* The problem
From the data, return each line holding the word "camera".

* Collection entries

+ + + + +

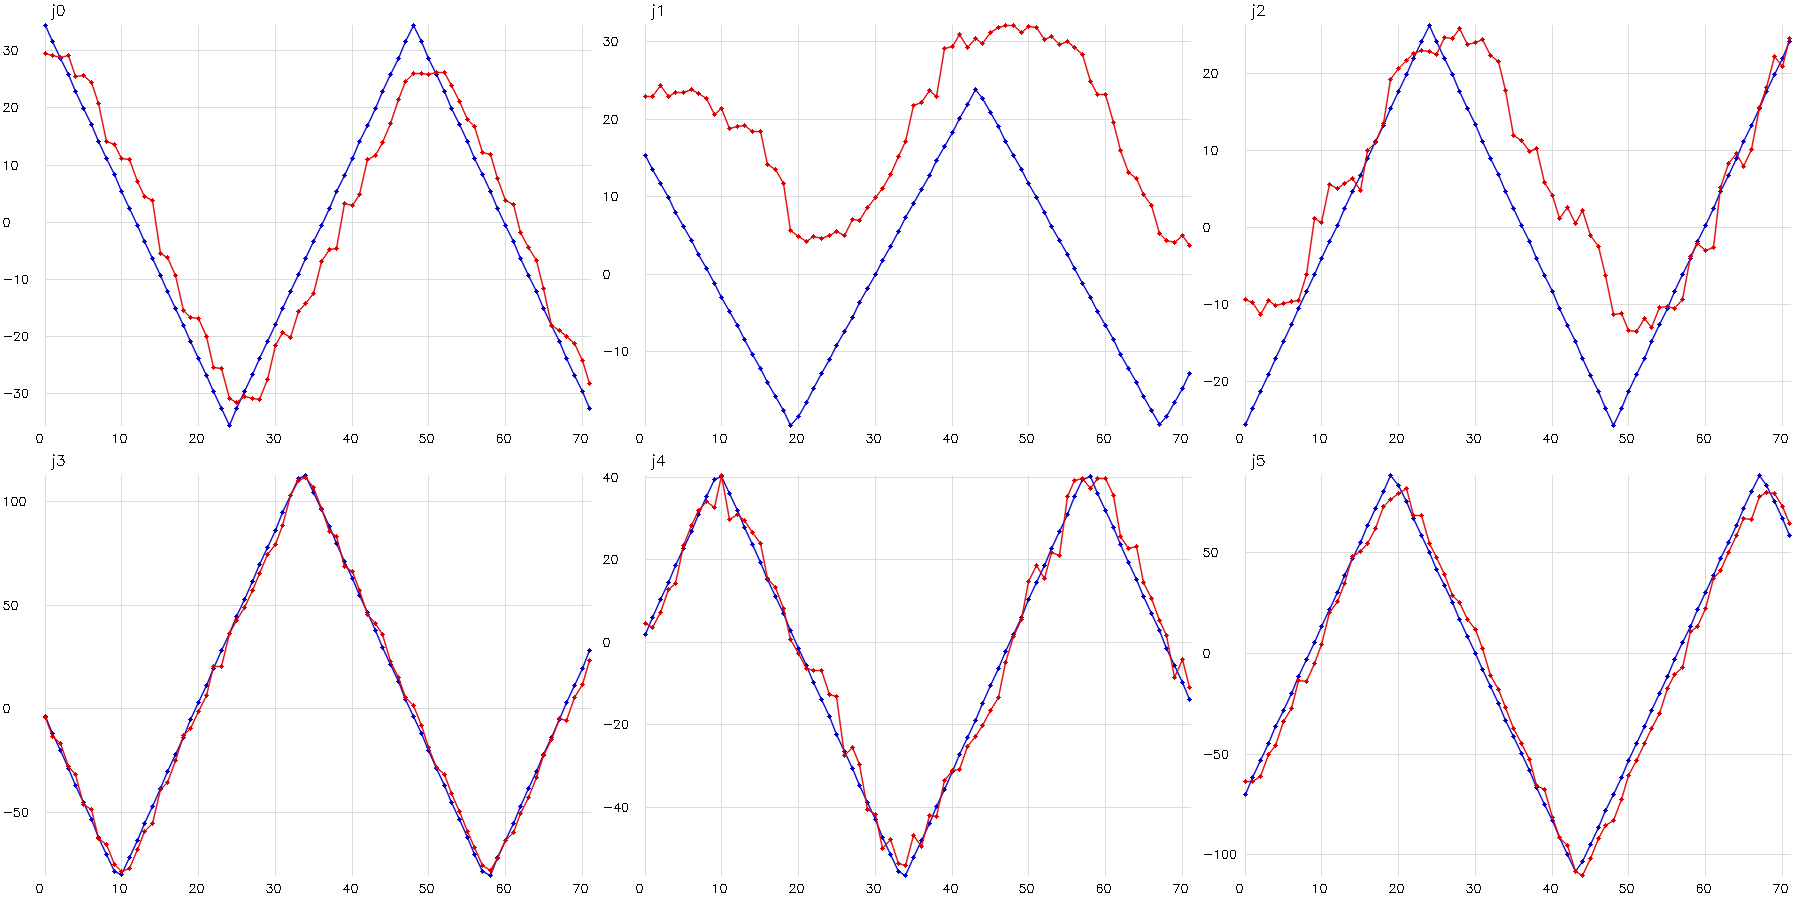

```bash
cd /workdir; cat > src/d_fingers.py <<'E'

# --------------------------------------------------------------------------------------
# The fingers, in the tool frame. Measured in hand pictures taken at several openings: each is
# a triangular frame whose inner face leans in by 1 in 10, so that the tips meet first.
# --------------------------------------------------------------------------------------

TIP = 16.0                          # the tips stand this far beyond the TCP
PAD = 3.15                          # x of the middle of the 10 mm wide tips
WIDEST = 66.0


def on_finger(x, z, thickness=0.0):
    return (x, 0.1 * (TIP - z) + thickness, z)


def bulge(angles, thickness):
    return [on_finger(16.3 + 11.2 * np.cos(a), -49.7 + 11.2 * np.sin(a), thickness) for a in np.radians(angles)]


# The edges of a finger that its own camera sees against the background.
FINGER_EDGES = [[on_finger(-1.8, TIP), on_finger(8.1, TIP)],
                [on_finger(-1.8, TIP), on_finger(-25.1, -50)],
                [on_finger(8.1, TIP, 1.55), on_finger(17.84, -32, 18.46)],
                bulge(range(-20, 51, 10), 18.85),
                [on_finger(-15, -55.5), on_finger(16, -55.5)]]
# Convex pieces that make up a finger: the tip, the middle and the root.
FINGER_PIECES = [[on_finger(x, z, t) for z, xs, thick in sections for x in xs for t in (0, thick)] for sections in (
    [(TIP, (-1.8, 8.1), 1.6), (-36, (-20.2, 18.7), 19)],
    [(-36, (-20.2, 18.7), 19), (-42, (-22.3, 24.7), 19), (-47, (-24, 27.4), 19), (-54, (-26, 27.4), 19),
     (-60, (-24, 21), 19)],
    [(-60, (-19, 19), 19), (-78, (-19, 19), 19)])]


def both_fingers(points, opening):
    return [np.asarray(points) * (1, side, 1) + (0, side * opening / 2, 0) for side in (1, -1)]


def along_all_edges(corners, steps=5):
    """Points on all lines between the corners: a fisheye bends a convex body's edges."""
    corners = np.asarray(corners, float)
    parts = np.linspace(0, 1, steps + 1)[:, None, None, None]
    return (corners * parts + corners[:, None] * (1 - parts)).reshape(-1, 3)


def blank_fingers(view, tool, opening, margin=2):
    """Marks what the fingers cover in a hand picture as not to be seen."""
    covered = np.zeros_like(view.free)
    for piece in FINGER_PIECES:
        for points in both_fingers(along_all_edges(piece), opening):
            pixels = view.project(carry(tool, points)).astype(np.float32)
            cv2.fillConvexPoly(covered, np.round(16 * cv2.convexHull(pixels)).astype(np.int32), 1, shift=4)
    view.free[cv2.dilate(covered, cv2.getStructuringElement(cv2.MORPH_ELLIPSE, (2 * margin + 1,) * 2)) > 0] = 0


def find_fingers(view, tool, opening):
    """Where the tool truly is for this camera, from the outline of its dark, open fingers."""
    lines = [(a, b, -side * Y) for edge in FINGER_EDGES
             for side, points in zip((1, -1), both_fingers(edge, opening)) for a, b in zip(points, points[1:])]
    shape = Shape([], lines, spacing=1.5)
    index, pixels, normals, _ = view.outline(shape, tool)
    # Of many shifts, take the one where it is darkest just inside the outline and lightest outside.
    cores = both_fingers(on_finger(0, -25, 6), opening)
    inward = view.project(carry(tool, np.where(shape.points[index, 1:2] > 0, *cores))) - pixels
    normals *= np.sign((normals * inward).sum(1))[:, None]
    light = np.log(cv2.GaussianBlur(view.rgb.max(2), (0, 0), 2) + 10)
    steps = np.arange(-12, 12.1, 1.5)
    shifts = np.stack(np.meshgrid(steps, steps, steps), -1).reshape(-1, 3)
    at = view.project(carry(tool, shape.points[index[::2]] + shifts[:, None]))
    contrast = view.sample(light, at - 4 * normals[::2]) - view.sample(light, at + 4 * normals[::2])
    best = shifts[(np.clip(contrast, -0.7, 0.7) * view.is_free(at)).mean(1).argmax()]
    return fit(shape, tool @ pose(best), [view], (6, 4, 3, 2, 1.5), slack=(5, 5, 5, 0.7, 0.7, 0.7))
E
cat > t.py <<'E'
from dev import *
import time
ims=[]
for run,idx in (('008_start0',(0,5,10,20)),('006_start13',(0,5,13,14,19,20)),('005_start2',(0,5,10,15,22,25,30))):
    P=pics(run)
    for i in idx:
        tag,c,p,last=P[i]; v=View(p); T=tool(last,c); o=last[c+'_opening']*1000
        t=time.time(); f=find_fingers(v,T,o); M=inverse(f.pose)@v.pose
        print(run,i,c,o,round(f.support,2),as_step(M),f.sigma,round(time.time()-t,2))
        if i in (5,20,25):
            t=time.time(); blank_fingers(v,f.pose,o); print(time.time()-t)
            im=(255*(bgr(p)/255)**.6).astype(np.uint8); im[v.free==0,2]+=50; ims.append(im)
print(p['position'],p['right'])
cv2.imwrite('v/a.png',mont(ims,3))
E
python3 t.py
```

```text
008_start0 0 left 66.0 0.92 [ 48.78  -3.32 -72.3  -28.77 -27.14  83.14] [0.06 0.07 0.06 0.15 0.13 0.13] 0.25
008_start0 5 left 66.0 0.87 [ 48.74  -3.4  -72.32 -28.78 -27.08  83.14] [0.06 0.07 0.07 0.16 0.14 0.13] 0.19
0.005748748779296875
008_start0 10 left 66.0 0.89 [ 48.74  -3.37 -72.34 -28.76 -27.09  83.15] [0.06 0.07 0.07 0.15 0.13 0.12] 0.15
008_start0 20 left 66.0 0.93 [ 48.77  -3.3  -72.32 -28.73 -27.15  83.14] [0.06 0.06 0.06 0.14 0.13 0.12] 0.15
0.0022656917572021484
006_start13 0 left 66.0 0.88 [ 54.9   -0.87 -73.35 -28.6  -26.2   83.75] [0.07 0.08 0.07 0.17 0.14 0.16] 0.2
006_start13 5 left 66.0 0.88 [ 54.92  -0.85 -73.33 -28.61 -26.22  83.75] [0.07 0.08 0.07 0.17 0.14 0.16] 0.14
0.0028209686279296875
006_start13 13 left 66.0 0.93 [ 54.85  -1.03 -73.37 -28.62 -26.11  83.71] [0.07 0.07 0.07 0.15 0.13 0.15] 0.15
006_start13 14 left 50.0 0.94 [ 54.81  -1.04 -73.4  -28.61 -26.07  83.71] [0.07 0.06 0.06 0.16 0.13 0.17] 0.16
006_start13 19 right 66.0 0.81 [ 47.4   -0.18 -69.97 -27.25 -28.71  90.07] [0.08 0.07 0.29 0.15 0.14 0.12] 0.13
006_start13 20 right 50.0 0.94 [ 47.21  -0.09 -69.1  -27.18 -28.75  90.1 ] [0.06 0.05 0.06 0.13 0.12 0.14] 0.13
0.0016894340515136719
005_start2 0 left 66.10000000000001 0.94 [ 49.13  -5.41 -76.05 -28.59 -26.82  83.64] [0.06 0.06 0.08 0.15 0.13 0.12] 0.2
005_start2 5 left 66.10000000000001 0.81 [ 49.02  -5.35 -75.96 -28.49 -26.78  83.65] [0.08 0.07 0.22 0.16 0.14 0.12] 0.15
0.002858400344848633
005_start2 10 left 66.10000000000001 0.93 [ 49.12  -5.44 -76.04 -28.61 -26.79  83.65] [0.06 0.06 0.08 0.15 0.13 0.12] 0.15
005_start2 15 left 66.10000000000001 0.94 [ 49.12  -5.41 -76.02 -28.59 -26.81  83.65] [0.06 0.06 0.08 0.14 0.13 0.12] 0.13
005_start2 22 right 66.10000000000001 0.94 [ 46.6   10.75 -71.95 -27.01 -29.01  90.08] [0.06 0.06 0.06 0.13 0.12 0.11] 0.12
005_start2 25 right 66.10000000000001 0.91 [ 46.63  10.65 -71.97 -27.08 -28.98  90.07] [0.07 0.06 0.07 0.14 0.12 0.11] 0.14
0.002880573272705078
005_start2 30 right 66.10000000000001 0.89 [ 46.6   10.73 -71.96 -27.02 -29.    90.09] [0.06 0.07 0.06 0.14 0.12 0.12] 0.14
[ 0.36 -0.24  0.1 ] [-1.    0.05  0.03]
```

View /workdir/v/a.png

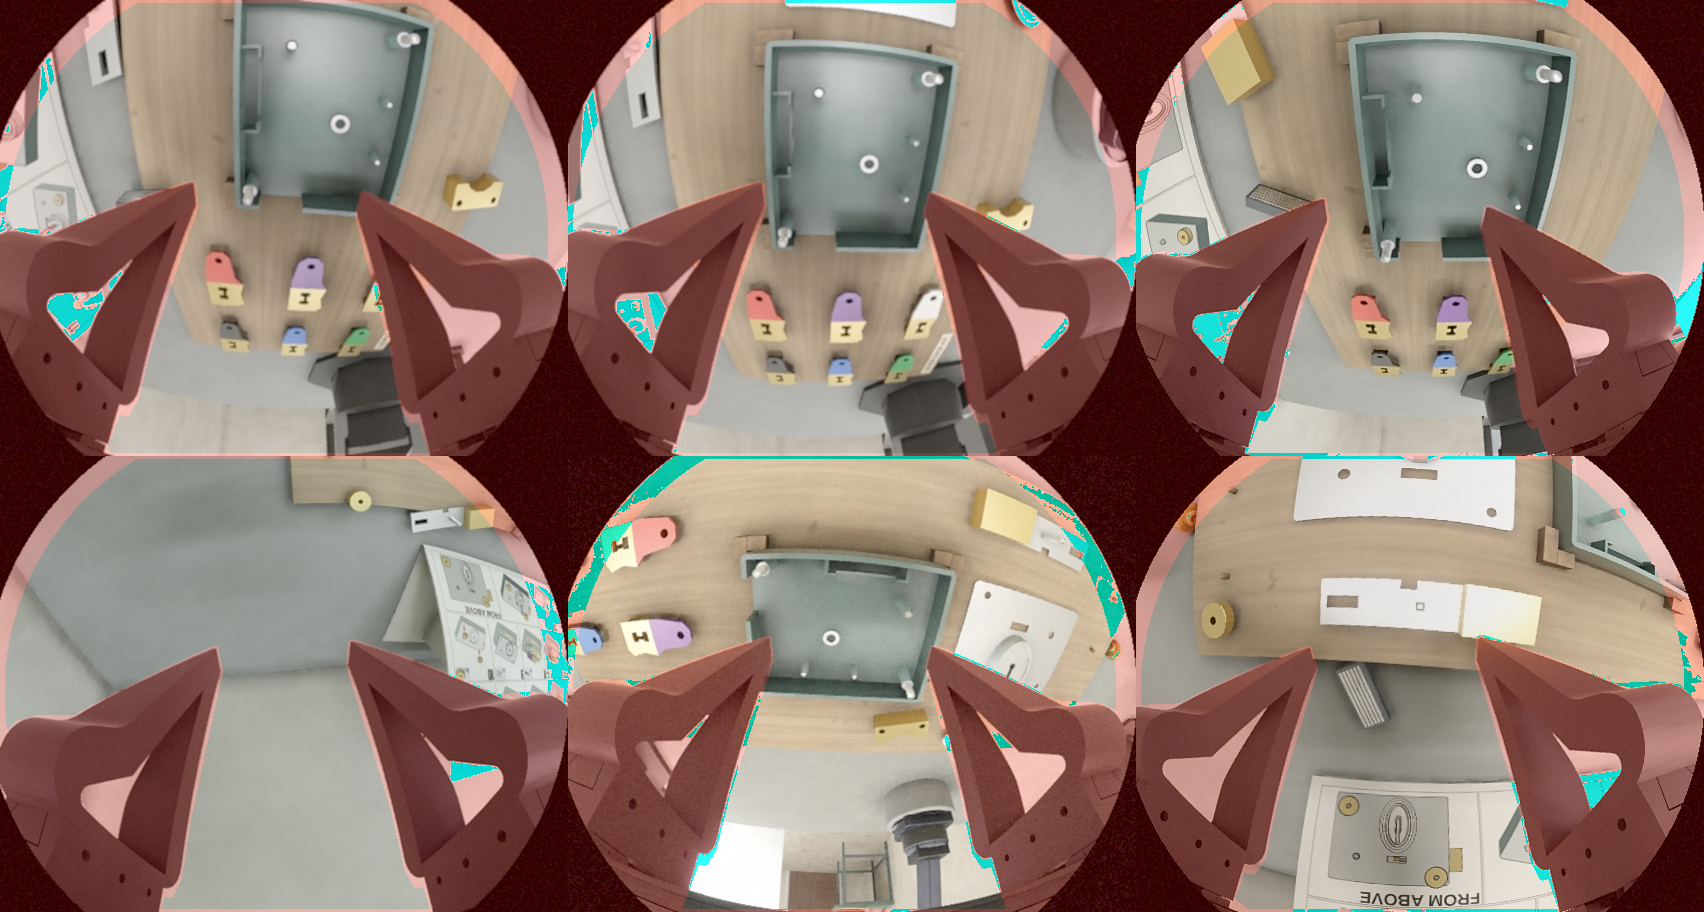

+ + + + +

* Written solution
# The edges of a finger that its own camera sees against the background.
    """Where the tool truly is for this camera, from the outline of its dark, open fingers."""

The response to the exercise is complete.